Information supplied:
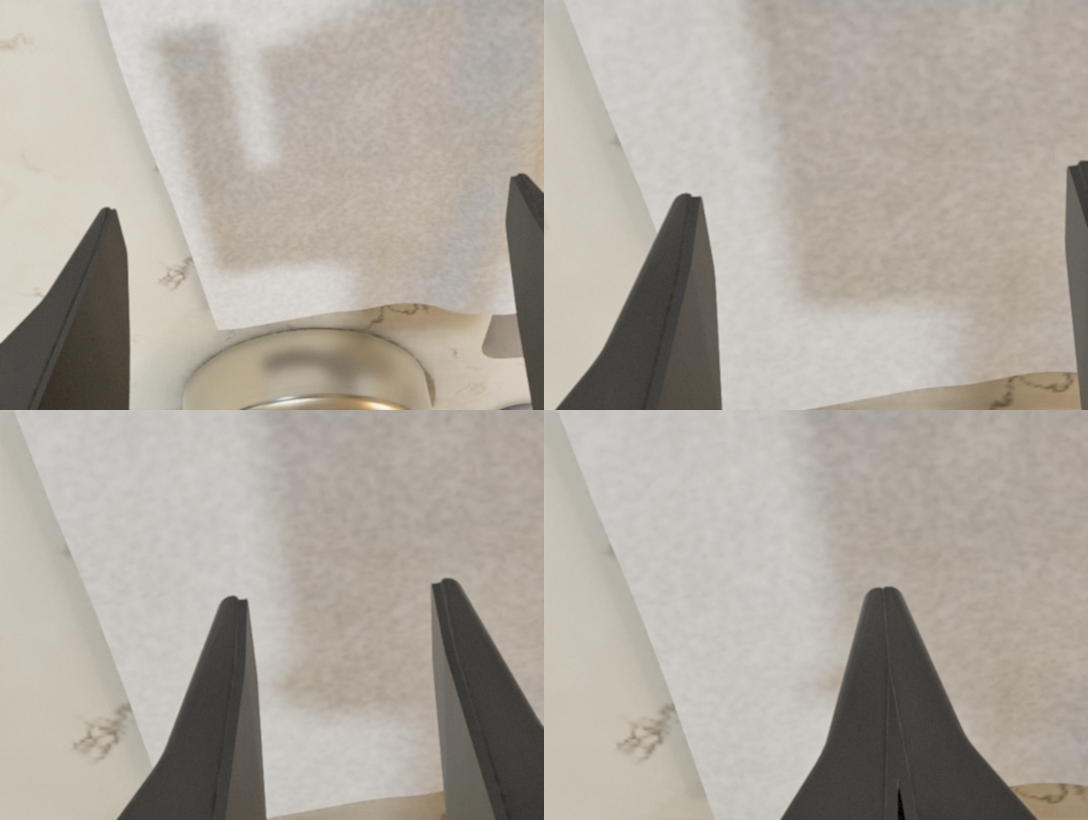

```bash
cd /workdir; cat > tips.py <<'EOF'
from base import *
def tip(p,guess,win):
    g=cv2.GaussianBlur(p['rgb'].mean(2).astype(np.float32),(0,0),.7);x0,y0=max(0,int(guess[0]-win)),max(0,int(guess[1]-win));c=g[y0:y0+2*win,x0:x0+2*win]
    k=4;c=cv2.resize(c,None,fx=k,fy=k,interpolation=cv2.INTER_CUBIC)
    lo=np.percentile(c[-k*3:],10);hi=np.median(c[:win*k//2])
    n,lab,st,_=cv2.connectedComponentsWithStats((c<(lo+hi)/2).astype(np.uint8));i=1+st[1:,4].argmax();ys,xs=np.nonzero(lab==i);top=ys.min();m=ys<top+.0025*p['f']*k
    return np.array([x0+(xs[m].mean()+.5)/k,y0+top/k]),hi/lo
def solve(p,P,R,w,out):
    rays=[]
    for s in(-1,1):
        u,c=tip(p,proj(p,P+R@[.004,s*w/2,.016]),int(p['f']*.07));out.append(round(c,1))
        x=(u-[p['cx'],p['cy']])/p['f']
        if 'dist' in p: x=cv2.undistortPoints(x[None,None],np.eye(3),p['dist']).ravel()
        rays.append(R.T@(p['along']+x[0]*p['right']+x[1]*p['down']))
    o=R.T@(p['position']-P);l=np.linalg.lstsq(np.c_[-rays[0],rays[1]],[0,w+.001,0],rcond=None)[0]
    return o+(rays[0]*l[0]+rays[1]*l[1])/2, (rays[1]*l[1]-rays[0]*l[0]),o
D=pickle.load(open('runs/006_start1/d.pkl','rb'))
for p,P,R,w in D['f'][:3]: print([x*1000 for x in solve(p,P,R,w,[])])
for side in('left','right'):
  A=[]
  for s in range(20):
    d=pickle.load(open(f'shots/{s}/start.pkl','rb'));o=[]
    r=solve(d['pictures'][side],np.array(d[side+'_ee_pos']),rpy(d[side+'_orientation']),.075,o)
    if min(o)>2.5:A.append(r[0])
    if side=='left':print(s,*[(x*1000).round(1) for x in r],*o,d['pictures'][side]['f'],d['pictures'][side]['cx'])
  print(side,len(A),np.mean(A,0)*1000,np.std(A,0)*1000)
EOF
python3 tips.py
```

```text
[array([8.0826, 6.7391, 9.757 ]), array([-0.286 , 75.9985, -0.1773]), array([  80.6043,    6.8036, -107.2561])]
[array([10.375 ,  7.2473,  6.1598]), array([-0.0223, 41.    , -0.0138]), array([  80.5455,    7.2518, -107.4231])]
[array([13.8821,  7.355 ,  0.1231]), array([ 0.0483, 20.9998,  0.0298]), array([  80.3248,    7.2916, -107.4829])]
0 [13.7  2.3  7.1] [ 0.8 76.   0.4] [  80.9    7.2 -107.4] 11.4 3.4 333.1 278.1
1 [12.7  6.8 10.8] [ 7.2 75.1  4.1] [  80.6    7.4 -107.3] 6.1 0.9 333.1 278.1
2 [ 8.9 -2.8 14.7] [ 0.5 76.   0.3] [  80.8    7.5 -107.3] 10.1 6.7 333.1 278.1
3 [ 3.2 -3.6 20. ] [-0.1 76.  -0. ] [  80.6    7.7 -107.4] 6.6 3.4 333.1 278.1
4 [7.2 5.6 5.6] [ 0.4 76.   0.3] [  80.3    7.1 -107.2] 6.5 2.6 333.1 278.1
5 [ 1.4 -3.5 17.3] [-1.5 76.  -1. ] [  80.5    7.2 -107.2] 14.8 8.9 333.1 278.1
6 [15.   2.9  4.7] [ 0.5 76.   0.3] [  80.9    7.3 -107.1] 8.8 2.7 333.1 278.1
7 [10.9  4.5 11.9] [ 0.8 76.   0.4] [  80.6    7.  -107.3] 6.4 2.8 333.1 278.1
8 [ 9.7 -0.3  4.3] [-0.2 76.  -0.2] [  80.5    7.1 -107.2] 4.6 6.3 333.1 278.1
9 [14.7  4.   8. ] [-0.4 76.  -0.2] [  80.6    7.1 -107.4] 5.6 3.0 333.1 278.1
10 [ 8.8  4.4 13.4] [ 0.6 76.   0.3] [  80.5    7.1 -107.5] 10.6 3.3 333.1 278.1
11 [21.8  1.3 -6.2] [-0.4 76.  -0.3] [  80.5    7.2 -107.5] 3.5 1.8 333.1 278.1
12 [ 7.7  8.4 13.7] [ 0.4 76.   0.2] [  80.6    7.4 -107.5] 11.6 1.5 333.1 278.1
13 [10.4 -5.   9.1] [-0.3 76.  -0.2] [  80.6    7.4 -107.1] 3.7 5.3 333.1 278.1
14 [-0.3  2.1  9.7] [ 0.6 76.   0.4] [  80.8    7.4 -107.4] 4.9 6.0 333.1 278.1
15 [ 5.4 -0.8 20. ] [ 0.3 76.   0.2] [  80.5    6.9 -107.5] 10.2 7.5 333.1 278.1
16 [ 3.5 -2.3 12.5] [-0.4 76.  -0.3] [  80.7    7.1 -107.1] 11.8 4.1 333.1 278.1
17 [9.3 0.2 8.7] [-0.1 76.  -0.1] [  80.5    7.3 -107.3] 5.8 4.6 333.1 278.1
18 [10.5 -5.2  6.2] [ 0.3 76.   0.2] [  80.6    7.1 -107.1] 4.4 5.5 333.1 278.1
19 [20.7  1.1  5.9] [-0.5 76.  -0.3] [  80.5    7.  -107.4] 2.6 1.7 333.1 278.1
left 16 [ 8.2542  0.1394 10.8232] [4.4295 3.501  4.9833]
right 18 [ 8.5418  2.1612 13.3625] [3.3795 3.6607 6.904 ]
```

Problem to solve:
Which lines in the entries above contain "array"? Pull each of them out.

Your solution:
    return np.array([x0+(xs[m].mean()+.5)/k,y0+top/k]),hi/lo
    r=solve(d['pictures'][side],np.array(d[side+'_ee_pos']),rpy(d[side+'_orientation']),.075,o)
[array([8.0826, 6.7391, 9.757 ]), array([-0.286 , 75.9985, -0.1773]), array([  80.6043,    6.8036, -107.2561])]
[array([10.375 ,  7.2473,  6.1598]), array([-0.0223, 41.    , -0.0138]), array([  80.5455,    7.2518, -107.4231])]
[array([13.8821,  7.355 ,  0.1231]), array([ 0.0483, 20.9998,  0.0298]), array([  80.3248,    7.2916, -107.4829])]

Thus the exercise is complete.